Três anos antes do lançamento, em 2004, Larry Page, um dos fundadores do Google, teve a ideia de criar um recurso para incrementar o Google Maps. O conceito era o de usar um carro com um conjunto de câmeras para assim criar imagens em 360 graus das ruas no plano do chão.

As primeiras imagens foram dos bairros próximos à sede do Google, em São Francisco. Em seguida, a captura das imagens foi expandida para outras cidades americanas. Nova York, Las Vegas e Miami foram as primeiras cidades a contarem com o Street View em 2007, ano do lançamento nos EUA.

São Fransciso foi uma das primeiras cidades mapeadas pelo Street View  (Foto: Reprodução/Gabriel Ribeiro)

São Fransciso foi uma das primeiras cidades mapeadas pelo Street View (Foto: Reprodução/Gabriel Ribeiro)
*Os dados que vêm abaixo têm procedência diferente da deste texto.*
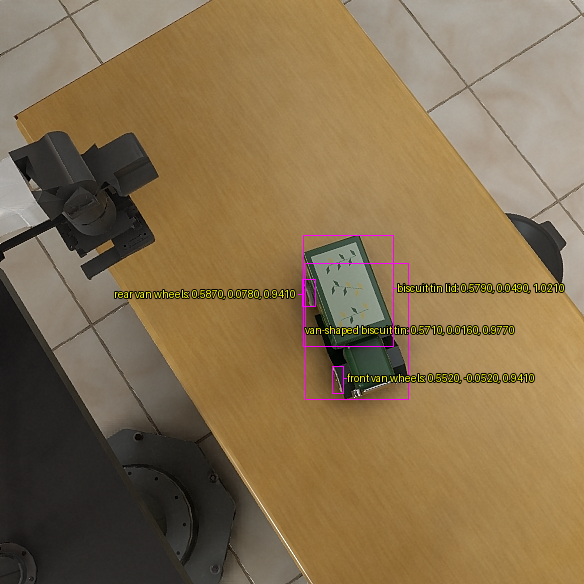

No Brasil, os primeiros registros foram feitas em 2009 e a função ficou disponível no país em 2010. Com o recurso é possível conhecer lugares importantes e pontos turísticos de cidades brasileras, como as Cataratas do Iguaçu — no Parque Nacional do Iguaç u—, ou o Cristo Redentor, no Rio de Janeiro.

A tecnologia

A ideia de um carro tirando fotos em 360 graus pela cidade permanece até hoje, mas foi aprimorada com o tempo. O veículo traz uma câmera com 16 lentes fixadas no teto. Um computador grava as imagens com informações do GPS. Além do motorista, há um copiloto que dá as coordenadas, como o trajeto e a velocidade.
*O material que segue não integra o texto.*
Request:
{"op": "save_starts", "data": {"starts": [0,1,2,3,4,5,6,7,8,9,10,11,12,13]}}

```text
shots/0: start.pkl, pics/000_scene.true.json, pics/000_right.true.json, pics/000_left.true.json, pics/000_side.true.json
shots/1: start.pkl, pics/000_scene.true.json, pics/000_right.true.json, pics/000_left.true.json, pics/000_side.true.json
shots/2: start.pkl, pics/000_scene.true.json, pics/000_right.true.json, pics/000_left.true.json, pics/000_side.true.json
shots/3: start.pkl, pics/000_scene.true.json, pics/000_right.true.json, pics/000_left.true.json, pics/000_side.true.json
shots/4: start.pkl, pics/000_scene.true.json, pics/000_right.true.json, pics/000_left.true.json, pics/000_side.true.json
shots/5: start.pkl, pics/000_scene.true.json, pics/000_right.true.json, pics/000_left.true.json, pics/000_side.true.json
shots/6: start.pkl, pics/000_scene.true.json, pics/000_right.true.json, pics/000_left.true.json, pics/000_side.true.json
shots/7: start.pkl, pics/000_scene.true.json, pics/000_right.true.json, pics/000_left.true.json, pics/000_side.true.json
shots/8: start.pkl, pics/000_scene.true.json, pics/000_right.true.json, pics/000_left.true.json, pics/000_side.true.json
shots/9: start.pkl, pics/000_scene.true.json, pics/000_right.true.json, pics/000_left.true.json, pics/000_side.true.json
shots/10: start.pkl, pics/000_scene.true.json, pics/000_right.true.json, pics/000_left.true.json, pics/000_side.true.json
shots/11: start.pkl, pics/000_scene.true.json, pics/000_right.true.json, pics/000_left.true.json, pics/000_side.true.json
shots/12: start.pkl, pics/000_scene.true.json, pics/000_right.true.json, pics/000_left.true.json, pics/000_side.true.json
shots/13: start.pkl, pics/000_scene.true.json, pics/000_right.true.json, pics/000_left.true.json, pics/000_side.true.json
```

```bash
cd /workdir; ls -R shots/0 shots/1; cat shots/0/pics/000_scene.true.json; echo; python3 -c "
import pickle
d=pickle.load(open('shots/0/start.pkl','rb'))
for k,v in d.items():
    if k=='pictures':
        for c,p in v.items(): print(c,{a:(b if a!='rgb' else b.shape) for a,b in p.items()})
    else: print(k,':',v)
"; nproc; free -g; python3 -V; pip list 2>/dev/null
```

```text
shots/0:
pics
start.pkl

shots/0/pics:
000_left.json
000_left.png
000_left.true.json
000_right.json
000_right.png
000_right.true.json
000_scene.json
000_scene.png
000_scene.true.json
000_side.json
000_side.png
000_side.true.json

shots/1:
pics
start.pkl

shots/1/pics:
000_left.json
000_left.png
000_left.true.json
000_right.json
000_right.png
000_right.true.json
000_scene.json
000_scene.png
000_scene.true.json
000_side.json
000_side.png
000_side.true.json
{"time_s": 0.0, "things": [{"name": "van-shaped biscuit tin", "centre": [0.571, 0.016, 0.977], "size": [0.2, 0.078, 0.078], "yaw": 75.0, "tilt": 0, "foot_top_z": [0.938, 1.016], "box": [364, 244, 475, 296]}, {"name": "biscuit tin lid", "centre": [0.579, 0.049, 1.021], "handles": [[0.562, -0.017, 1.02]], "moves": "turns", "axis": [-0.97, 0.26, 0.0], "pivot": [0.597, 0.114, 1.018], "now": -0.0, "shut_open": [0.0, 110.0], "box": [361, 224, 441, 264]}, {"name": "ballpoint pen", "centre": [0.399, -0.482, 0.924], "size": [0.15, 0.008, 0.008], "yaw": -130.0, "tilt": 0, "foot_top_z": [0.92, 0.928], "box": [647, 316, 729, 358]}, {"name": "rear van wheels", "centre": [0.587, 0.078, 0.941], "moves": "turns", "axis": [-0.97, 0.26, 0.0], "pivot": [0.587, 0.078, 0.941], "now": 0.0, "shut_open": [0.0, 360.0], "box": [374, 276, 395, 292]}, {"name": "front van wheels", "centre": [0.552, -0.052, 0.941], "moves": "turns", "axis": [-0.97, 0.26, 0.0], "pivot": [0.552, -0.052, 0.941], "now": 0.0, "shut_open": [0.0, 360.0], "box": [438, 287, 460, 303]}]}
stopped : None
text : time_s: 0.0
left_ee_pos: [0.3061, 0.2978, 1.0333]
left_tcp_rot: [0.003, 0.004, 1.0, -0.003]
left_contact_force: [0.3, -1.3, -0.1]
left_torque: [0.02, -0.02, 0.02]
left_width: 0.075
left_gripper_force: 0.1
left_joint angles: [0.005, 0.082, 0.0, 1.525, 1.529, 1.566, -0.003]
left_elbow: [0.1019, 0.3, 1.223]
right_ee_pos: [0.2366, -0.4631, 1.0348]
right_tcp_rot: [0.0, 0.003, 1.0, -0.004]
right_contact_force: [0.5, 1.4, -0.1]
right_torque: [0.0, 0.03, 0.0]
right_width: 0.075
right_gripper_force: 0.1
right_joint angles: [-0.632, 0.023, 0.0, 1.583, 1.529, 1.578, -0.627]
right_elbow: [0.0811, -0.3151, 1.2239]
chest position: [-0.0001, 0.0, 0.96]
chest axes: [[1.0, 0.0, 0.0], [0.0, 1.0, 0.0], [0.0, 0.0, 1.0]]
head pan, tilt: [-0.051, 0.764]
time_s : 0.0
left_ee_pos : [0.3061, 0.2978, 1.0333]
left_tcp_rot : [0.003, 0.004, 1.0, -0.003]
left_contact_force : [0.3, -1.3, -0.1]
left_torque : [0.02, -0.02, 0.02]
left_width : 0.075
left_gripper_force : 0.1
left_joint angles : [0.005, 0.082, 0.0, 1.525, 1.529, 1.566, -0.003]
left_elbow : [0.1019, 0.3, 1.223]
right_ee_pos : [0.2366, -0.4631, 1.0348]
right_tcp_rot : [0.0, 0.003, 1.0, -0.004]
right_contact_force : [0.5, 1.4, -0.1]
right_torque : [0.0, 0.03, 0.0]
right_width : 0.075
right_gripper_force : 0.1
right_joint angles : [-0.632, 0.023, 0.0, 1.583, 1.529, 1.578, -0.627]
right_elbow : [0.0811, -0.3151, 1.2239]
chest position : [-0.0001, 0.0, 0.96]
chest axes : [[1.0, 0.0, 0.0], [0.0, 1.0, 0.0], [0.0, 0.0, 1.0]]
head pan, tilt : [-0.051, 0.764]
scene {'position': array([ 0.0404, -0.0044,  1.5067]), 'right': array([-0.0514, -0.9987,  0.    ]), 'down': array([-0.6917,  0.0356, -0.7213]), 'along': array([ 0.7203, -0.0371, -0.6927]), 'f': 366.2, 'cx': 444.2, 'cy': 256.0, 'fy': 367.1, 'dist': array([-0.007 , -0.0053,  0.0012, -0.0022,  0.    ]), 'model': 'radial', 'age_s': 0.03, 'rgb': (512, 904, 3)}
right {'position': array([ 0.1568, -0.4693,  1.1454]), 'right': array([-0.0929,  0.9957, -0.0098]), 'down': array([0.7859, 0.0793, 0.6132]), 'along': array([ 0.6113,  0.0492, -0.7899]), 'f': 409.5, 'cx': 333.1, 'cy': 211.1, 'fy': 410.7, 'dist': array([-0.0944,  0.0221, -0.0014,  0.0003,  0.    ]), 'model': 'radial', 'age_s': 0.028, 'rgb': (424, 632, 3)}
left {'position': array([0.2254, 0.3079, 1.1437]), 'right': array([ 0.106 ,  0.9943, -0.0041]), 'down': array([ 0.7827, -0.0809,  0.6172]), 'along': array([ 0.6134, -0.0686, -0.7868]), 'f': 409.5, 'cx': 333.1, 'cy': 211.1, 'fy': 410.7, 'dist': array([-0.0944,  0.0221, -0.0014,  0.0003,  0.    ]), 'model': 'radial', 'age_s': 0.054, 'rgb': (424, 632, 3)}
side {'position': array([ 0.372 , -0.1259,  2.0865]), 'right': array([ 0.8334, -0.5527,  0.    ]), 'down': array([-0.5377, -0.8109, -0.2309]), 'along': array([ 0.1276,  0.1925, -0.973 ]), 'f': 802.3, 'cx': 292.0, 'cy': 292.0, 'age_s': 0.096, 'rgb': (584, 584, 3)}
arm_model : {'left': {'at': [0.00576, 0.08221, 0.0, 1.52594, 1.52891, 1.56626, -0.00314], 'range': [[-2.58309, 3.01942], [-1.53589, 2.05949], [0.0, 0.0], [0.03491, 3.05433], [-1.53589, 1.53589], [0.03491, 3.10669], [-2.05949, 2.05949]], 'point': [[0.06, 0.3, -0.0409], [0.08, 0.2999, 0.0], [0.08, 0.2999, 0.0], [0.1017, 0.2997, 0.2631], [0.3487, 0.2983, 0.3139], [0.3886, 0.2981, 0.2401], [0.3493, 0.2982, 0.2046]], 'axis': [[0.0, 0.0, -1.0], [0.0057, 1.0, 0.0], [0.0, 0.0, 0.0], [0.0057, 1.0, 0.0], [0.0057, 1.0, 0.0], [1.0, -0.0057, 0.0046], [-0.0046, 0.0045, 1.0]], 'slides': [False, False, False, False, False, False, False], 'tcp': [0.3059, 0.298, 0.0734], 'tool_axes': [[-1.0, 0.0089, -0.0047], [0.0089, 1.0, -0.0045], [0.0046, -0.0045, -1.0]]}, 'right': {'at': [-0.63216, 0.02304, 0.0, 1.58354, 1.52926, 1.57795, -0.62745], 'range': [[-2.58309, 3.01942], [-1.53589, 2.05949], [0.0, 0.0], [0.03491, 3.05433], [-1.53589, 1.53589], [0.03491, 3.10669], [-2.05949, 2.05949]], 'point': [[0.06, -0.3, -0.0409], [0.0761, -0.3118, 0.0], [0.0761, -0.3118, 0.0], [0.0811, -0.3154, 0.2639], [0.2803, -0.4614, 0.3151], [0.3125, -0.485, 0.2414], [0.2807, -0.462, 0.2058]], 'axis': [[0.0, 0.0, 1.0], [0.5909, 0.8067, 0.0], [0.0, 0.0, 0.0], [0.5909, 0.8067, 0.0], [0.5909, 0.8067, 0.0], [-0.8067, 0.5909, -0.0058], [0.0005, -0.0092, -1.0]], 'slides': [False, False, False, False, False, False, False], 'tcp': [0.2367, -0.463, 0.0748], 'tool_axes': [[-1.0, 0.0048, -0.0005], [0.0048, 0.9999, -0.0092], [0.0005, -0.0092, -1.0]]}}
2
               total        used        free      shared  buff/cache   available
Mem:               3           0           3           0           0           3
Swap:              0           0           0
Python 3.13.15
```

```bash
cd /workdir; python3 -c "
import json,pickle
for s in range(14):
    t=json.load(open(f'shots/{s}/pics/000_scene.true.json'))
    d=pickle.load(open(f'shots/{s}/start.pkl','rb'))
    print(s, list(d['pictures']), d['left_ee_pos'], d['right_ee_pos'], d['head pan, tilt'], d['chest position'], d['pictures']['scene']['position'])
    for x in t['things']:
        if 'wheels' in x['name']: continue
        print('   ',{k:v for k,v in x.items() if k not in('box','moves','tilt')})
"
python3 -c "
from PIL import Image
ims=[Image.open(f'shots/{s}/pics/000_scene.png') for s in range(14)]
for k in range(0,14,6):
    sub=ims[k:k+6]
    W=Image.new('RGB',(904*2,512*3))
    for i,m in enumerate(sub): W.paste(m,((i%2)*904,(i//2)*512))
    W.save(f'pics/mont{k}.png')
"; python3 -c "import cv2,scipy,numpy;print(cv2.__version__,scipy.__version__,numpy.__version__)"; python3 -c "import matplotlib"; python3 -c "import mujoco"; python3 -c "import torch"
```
Desde 2012, o Google também utiliza o Trekker, uma espécie de mochila high-tech com uma câmera 360 graus. Com o equipamento é possível conseguir imagens de onde os carros não conseguem ir, como dentro de museus, parques temáticos de difícil acesso e até cemitérios.

Por meio de um programa de empréstimo do Trekker, em 2013, voluntários puderam colaborar com imagens para o Street View. Câmeras foram emprestadas para que cada pessoa pudesse coletar imagens em 360 ​​graus dos locais que conhece bem. Atualmente, qualquer pessoa pode ajudar o Google Street View, seja colaborando com fotos normais ou com panorâmicas tiradas pelo smartphone.

Trekker é utilizado para registrar imagens onde os carros não podem chegar (Foto: Divulgação/Google) (Foto: Google)

Trekker é utilizado para registrar imagens onde os carros não podem chegar (Foto: Divulgação/Google) (Foto: Google)

Muito além das ruas

Com o uso do Trekker, o Google conseguiu registrar lugares onde antes não se imaginava mapear. De cemitérios ao redor do mundo, a museus da América Latina, passando pelo Grand Canyon, pela floresta amazônica, por desertos e chegando até o fundo do mar. Pelo Street View também é possível “visitar” cenários de filmes famosos, a Casa Branca, um submarino e até o CERN. O recurso permite que qualquer pessoa conheça lugares famosos do planeta sem sair de casa.

Trekker do Street View foi montado em camelo para fazer imagens do deserto (Foto:  Reprodução/Google)Trekker do Street View foi montado em camelo para fazer imagens do deserto (Foto:  Reprodução/Google)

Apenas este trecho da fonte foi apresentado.